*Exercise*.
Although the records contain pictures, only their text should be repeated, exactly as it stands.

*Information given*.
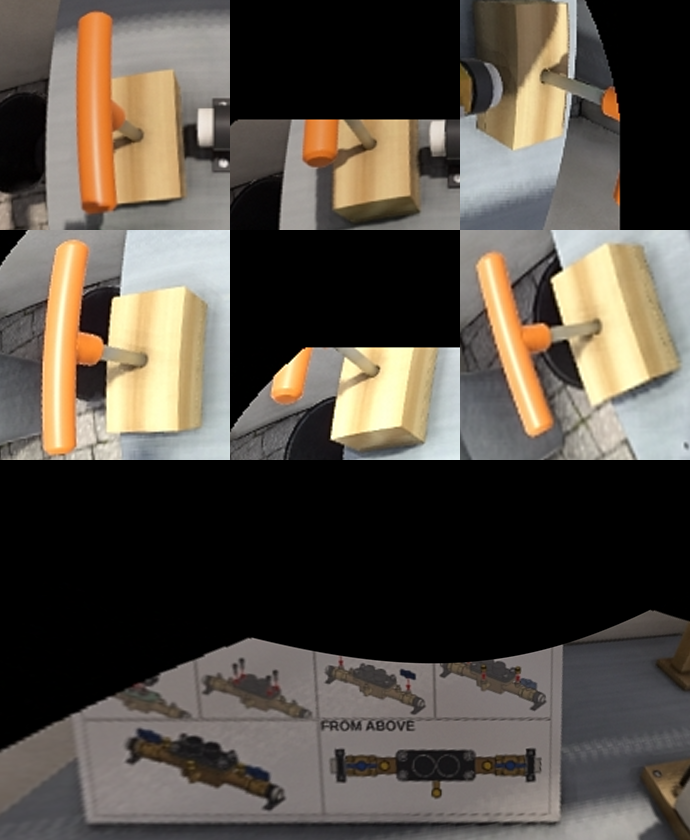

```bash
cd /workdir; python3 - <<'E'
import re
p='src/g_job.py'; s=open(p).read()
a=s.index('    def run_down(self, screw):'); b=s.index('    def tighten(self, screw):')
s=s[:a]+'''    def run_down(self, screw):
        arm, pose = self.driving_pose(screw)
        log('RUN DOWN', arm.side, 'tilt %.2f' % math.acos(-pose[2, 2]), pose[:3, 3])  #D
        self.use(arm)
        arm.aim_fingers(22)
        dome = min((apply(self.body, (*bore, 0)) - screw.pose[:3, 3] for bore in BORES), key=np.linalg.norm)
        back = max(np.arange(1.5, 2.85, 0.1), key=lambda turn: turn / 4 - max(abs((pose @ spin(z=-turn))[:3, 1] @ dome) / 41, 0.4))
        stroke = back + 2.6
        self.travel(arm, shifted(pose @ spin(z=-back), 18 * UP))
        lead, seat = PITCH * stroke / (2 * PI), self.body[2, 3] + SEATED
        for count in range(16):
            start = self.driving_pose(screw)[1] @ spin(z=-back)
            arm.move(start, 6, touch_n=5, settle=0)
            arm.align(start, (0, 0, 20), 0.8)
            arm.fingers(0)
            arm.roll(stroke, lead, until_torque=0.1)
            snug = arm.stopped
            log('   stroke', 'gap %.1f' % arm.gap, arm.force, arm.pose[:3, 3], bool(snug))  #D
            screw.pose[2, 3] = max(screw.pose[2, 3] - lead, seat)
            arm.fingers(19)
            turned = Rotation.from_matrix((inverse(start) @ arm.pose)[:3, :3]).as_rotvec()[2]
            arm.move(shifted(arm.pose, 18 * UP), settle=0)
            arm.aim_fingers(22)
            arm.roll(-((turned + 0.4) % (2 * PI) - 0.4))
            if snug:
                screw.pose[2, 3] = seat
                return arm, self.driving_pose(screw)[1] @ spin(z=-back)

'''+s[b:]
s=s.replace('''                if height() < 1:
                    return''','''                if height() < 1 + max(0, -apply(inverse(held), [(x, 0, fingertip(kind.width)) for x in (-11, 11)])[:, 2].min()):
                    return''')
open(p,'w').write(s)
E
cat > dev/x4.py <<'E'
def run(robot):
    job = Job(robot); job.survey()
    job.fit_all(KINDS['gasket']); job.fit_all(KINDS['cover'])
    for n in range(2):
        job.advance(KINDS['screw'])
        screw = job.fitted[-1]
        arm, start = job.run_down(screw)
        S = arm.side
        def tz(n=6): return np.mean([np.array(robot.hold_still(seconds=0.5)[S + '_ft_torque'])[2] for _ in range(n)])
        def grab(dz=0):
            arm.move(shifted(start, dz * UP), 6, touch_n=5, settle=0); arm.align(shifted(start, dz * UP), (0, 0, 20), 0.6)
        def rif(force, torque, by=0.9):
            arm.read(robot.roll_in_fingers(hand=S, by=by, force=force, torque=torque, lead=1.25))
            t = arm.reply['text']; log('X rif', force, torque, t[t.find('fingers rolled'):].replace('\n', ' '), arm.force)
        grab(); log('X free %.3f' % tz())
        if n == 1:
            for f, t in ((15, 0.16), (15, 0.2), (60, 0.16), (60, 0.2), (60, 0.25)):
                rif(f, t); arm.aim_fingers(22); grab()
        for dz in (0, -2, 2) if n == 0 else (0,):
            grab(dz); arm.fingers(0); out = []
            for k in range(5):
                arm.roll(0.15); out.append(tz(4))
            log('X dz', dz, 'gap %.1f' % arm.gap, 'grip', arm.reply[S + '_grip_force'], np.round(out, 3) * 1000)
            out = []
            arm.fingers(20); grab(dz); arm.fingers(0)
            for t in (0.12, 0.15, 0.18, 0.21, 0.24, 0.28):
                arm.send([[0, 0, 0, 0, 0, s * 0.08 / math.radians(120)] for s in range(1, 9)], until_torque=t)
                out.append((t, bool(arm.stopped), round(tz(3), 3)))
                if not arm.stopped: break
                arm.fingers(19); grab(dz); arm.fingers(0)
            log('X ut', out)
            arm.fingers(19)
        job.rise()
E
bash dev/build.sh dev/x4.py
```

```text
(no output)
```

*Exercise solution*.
```bash
cd /workdir; python3 - <<'E'
import re
p='src/g_job.py'; s=open(p).read()
a=s.index('    def run_down(self, screw):'); b=s.index('    def tighten(self, screw):')
s=s[:a]+'''    def run_down(self, screw):
        arm, pose = self.driving_pose(screw)
        log('RUN DOWN', arm.side, 'tilt %.2f' % math.acos(-pose[2, 2]), pose[:3, 3])  #D
        self.use(arm)
        arm.aim_fingers(22)
        dome = min((apply(self.body, (*bore, 0)) - screw.pose[:3, 3] for bore in BORES), key=np.linalg.norm)
        back = max(np.arange(1.5, 2.85, 0.1), key=lambda turn: turn / 4 - max(abs((pose @ spin(z=-turn))[:3, 1] @ dome) / 41, 0.4))
        stroke = back + 2.6
        self.travel(arm, shifted(pose @ spin(z=-back), 18 * UP))
        lead, seat = PITCH * stroke / (2 * PI), self.body[2, 3] + SEATED
        for count in range(16):
            start = self.driving_pose(screw)[1] @ spin(z=-back)
            arm.move(start, 6, touch_n=5, settle=0)
            arm.align(start, (0, 0, 20), 0.8)
            arm.fingers(0)
            arm.roll(stroke, lead, until_torque=0.1)
            snug = arm.stopped
            log('   stroke', 'gap %.1f' % arm.gap, arm.force, arm.pose[:3, 3], bool(snug))  #D
            screw.pose[2, 3] = max(screw.pose[2, 3] - lead, seat)
            arm.fingers(19)
            turned = Rotation.from_matrix((inverse(start) @ arm.pose)[:3, :3]).as_rotvec()[2]
            arm.move(shifted(arm.pose, 18 * UP), settle=0)
            arm.aim_fingers(22)
            arm.roll(-((turned + 0.4) % (2 * PI) - 0.4))
            if snug:
                screw.pose[2, 3] = seat
                return arm, self.driving_pose(screw)[1] @ spin(z=-back)

'''+s[b:]
s=s.replace('''                if height() < 1:
                    return''','''                if height() < 1 + max(0, -apply(inverse(held), [(x, 0, fingertip(kind.width)) for x in (-11, 11)])[:, 2].min()):
                    return''')
open(p,'w').write(s)
E
cat > dev/x4.py <<'E'
def run(robot):
    job = Job(robot); job.survey()
    job.fit_all(KINDS['gasket']); job.fit_all(KINDS['cover'])
    for n in range(2):
        job.advance(KINDS['screw'])
        screw = job.fitted[-1]
        arm, start = job.run_down(screw)
        S = arm.side
        def tz(n=6): return np.mean([np.array(robot.hold_still(seconds=0.5)[S + '_ft_torque'])[2] for _ in range(n)])
        def grab(dz=0):
            arm.move(shifted(start, dz * UP), 6, touch_n=5, settle=0); arm.align(shifted(start, dz * UP), (0, 0, 20), 0.6)
        def rif(force, torque, by=0.9):
            arm.read(robot.roll_in_fingers(hand=S, by=by, force=force, torque=torque, lead=1.25))
            t = arm.reply['text']; log('X rif', force, torque, t[t.find('fingers rolled'):].replace('\n', ' '), arm.force)
        grab(); log('X free %.3f' % tz())
        if n == 1:
            for f, t in ((15, 0.16), (15, 0.2), (60, 0.16), (60, 0.2), (60, 0.25)):
                rif(f, t); arm.aim_fingers(22); grab()
        for dz in (0, -2, 2) if n == 0 else (0,):
            grab(dz); arm.fingers(0); out = []
            for k in range(5):
                arm.roll(0.15); out.append(tz(4))
            log('X dz', dz, 'gap %.1f' % arm.gap, 'grip', arm.reply[S + '_grip_force'], np.round(out, 3) * 1000)
            out = []
            arm.fingers(20); grab(dz); arm.fingers(0)
            for t in (0.12, 0.15, 0.18, 0.21, 0.24, 0.28):
                arm.send([[0, 0, 0, 0, 0, s * 0.08 / math.radians(120)] for s in range(1, 9)], until_torque=t)
                out.append((t, bool(arm.stopped), round(tz(3), 3)))
                if not arm.stopped: break
                arm.fingers(19); grab(dz); arm.fingers(0)
            log('X ut', out)
            arm.fingers(19)
        job.rise()
E
bash dev/build.sh dev/x4.py
```

```text
(no output)
```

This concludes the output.